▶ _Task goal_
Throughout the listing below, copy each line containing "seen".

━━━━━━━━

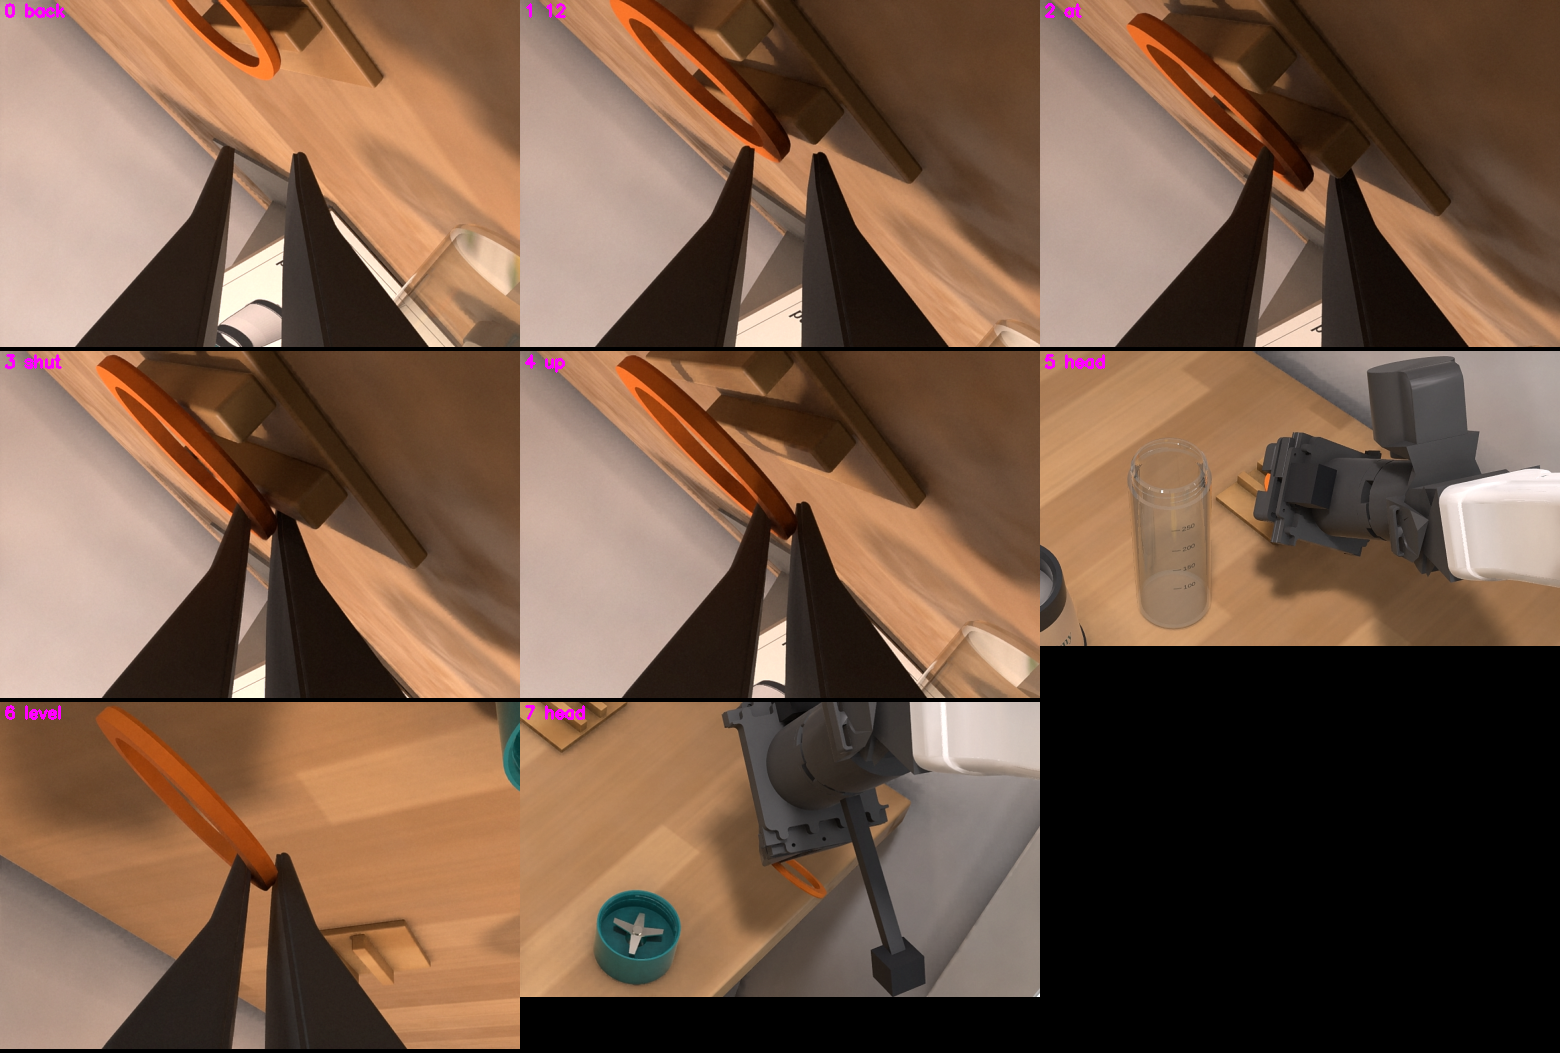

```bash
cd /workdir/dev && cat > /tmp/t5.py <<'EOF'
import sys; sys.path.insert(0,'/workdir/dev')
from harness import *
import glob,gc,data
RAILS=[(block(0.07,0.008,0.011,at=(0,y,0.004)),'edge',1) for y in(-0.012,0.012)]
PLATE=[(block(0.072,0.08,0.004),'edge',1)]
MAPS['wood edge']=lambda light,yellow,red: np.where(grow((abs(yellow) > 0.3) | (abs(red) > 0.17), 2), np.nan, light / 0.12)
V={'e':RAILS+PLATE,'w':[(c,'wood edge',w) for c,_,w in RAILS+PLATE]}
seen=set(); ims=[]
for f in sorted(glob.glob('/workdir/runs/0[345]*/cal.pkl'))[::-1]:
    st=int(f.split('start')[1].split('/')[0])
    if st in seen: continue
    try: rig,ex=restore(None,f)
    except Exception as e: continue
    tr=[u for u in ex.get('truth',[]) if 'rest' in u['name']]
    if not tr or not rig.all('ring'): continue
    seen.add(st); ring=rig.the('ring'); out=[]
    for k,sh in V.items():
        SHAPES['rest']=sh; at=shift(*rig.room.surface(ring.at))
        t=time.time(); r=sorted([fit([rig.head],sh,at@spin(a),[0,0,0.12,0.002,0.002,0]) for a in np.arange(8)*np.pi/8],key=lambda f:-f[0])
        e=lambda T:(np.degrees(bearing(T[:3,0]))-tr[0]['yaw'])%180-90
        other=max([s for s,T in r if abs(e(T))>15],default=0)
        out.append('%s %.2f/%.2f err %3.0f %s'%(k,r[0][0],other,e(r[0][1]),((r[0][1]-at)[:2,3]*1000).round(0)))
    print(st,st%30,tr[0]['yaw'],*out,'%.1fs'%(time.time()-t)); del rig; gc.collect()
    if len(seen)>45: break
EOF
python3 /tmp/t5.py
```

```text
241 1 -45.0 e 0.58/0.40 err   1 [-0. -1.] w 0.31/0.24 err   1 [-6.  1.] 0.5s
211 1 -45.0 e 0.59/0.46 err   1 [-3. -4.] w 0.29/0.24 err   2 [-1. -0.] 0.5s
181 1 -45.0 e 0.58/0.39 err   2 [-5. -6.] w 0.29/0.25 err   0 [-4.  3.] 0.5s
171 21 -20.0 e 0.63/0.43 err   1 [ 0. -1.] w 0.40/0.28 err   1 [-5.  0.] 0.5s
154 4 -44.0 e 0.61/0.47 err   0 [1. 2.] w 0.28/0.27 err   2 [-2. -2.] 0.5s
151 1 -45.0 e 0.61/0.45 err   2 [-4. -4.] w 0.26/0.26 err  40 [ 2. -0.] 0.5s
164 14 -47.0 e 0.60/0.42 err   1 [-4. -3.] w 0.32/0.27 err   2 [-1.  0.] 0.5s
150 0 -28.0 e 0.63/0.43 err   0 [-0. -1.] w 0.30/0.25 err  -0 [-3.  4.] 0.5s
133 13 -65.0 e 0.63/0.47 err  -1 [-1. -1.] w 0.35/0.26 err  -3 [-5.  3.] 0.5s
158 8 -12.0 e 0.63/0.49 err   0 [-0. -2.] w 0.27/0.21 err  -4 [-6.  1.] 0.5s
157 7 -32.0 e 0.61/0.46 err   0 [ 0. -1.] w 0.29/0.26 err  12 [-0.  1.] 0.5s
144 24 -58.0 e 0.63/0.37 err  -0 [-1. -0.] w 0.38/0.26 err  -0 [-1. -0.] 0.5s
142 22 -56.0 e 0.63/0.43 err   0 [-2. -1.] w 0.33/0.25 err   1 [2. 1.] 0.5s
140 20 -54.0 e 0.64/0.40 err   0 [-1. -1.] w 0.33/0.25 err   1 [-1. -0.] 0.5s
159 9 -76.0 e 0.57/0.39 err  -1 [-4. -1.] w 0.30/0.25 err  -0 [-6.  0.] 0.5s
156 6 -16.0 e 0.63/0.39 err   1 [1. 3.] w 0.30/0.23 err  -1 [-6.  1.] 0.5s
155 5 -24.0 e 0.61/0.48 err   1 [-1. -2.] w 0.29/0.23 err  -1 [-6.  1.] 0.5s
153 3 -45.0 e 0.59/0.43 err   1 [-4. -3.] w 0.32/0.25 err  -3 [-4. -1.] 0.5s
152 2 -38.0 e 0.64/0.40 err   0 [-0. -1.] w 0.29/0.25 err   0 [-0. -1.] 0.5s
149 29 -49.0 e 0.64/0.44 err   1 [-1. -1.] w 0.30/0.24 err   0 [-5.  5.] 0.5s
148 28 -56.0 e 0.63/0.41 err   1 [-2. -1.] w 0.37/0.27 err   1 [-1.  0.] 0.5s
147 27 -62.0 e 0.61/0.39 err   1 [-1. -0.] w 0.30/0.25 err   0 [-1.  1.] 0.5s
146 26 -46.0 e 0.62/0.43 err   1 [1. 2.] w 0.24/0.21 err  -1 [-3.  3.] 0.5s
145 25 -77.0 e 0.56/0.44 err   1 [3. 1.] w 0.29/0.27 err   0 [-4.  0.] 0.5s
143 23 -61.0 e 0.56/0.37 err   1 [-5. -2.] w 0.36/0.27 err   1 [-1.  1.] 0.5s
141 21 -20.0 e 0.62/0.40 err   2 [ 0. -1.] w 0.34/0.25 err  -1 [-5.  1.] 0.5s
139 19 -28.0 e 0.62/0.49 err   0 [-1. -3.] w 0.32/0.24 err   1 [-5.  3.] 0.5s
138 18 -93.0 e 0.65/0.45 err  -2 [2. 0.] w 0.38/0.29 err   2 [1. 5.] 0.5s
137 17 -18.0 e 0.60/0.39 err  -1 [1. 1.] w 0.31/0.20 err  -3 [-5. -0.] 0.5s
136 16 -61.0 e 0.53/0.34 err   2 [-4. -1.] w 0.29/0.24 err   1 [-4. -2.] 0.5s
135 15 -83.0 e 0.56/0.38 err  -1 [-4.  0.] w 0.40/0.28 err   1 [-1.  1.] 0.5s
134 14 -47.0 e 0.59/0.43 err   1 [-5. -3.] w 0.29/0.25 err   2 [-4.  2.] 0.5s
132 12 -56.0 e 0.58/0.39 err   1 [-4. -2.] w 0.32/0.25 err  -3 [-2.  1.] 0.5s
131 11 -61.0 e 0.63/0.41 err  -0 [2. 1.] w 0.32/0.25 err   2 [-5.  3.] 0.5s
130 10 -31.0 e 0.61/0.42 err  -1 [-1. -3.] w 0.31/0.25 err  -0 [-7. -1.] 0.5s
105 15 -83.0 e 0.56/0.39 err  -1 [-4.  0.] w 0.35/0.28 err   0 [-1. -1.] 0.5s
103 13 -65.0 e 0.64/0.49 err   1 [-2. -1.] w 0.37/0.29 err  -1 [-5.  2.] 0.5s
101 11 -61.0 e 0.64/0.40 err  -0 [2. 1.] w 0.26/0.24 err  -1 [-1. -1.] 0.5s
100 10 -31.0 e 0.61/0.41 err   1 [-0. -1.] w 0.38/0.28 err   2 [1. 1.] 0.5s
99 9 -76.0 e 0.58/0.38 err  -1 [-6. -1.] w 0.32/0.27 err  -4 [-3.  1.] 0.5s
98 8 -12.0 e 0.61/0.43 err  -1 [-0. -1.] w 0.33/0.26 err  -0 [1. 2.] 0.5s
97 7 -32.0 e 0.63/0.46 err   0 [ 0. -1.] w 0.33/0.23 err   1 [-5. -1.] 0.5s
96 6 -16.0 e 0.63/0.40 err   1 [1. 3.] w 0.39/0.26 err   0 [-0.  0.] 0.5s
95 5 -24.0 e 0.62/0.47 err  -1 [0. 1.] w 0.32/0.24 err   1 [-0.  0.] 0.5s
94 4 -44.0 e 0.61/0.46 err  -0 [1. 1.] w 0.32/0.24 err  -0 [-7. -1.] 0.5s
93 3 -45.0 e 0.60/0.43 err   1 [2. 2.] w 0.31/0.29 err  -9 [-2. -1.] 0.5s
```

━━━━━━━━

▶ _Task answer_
seen=set(); ims=[]
    if st in seen: continue
    seen.add(st); ring=rig.the('ring'); out=[]
    if len(seen)>45: break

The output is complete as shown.